Alles ist eitel, du aber bleibst

© Evangelischer Kirchenbezirk Geislingen

Pfarrerin Michaela Köger

Seit einigen Wochen fallen die Blätter, und die Bäume werden zusehends kahler. Morgens überrascht uns Frühnebel. Die gesamte uns umgebende Stimmung bringt ins Grübeln.
Wie vergänglich ist doch die gesamte Schöpfung? Es ist ein steter Wandel, ein Entstehen und Vergehen.
Was ist letztlich der Mensch? Unterworfen seinen Grenzen, endlich, vergänglich… Das gesamte Leben, all sein Tun bleiben nichts als Stückwerk.
Was ist der Mensch? So unendlich verletzlich!
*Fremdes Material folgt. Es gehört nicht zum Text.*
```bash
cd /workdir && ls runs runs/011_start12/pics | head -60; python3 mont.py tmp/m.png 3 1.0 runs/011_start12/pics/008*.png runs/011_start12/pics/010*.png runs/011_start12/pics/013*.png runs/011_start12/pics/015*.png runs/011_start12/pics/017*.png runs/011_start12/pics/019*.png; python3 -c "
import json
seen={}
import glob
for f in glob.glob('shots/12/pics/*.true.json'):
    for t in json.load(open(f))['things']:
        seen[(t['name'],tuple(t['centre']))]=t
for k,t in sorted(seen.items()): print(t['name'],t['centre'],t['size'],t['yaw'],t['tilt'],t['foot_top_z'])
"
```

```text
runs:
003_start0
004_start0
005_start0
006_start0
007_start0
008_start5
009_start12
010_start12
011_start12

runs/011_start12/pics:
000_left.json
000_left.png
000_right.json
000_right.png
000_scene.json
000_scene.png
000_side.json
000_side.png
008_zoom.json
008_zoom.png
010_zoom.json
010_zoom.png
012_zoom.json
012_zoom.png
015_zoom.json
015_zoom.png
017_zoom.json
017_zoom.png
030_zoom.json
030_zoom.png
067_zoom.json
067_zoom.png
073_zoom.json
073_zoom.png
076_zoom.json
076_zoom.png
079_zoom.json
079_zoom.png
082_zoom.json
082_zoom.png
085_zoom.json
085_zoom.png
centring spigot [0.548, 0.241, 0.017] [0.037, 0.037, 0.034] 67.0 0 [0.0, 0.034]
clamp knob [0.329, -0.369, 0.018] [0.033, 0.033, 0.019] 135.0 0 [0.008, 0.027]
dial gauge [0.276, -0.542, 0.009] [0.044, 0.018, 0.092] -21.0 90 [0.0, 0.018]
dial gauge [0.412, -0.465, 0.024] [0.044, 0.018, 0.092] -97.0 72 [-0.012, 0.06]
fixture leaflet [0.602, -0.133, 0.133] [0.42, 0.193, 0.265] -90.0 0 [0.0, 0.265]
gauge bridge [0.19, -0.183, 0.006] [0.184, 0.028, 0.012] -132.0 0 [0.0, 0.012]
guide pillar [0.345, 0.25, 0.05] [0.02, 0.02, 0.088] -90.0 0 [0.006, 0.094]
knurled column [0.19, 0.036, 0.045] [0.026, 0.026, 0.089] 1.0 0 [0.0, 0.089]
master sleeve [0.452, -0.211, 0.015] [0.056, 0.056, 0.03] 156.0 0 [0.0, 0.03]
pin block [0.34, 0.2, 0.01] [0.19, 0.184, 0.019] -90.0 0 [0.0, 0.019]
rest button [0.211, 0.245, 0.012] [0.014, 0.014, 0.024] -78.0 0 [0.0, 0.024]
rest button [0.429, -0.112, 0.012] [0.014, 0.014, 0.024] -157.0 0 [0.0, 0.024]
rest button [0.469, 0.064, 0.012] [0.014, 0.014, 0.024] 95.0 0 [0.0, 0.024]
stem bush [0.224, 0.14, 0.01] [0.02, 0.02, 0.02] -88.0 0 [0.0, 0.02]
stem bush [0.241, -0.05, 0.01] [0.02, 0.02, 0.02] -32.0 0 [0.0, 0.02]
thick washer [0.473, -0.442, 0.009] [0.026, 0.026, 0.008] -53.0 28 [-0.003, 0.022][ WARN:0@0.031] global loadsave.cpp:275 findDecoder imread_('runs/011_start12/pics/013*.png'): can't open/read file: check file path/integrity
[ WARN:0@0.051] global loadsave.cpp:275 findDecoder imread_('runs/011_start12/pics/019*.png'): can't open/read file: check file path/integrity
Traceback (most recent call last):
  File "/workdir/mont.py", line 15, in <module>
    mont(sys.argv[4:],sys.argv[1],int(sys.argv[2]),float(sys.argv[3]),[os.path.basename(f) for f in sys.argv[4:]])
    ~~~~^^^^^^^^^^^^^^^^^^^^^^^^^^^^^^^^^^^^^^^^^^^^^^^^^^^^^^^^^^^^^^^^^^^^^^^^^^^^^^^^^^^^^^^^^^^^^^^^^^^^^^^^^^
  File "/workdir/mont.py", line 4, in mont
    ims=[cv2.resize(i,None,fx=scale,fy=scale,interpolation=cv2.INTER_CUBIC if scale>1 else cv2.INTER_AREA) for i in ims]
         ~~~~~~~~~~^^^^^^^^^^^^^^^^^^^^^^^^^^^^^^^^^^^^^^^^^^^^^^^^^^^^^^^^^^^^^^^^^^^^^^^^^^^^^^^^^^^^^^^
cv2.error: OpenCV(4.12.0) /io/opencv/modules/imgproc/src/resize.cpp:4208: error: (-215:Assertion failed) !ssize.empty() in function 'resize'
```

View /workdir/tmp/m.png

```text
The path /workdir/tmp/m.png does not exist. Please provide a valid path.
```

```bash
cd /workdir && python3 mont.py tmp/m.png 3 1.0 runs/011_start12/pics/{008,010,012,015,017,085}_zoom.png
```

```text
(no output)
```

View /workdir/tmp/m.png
Ein Freund erhält die unheilvolle Diagnose, dass der Tumor bösartig ist und die Medizin an ihr Ende kommen wird.

Da sind so viele Gedankenfetzen – auch in der Schule, wenn ich vor jungen Menschen stehe, von denen die meisten ihre Heimat verloren haben, weil Menschen sich einander in Kriegen Gewalt angetan haben und weiterhin antun. Warum bedrohten und bedrohen von Ideologie und Religion Verführte die Christen der Ninive-Ebene und die Jeziden im Sindschar Gebirge? Warum müssen oftmals schiitische Muslime in Afghanistan um ihr Leben fürchten?

 

Alles Leben ist vergänglich. Wir alle wissen darum. Aber warum vergällen wir es uns gegenseitig? Warum geben wir Hass und Gewalt Raum? Warum sind unsere Worte oftmals so lieblos und feindselig?
Der Friede unter uns Menschen ist stets bedroht und zerbrechlich.

 

Als Klassengemeinschaft, bestehend aus Schülerinnen und Schülern aus neun Nationen, machen wir uns auf den Weg, über das christlich geprägte Europa zu sprechen. Gemeinsam suchen wir nach Möglichkeiten, wie ein Miteinander in einer Gesellschaft mit Menschen unterschiedlichster Prägung gelingen kann. Wir entdecken, dass ein gesundes Gottvertrauen zu gegenseitigem Respekt führen kann und dass es Menschen für ein Verstehen des Glaubens und der Prägung des anderen öffnet.

Bilder aus Halle, die in den letzten Wochen durch die Medien gingen, erschrecken mich. Was ist der Mensch, dass er Mitmenschen so Furchtbares antut - auch auf bundesdeutschem Boden?

Alles Tun und Mühen für das Gute bleibt letztlich Stückwerk, aber es ist getragen von der Hoffnung.
Die Herbstmonate können melancholisch stimmen und lassen Gedanken aufkommen. Wir hängen ihnen nach wie in sonst keiner anderen Jahreszeit.
Doch über allem unserem Tun und Lassen steht Gottes Ratschluss. Alles Leben ist von Gott, gehalten vom ersten bis zum letzten Atemzug und auch darüber hinaus!



Alles ist eitel, du aber bleibst,
und wen du ins Buch des Lebens schreibst.
Du aber bleibst, du aber bleibst.
Alles ist eitel, du aber bleibst,
du aber bleibst, du aber bleibst,
und wen du ins Buch des Lebens schreibst.

Der Dichter und der Komponist dieses Kanons im Gesangbuch (EG 559) haben sich angesichts unseres Mühens und der zwischenmenschlichen Abgründe, angesichts aller Vergänglichkeit von der Bibel, vom Buch Prediger und von der Offenbarung, inspirieren lassen.
All unserem Scheitern, all unserer Vergänglichkeit steht Gottes Größe, seine Barmherzigkeit und Weisheit gegenüber. Wir können darauf bauen!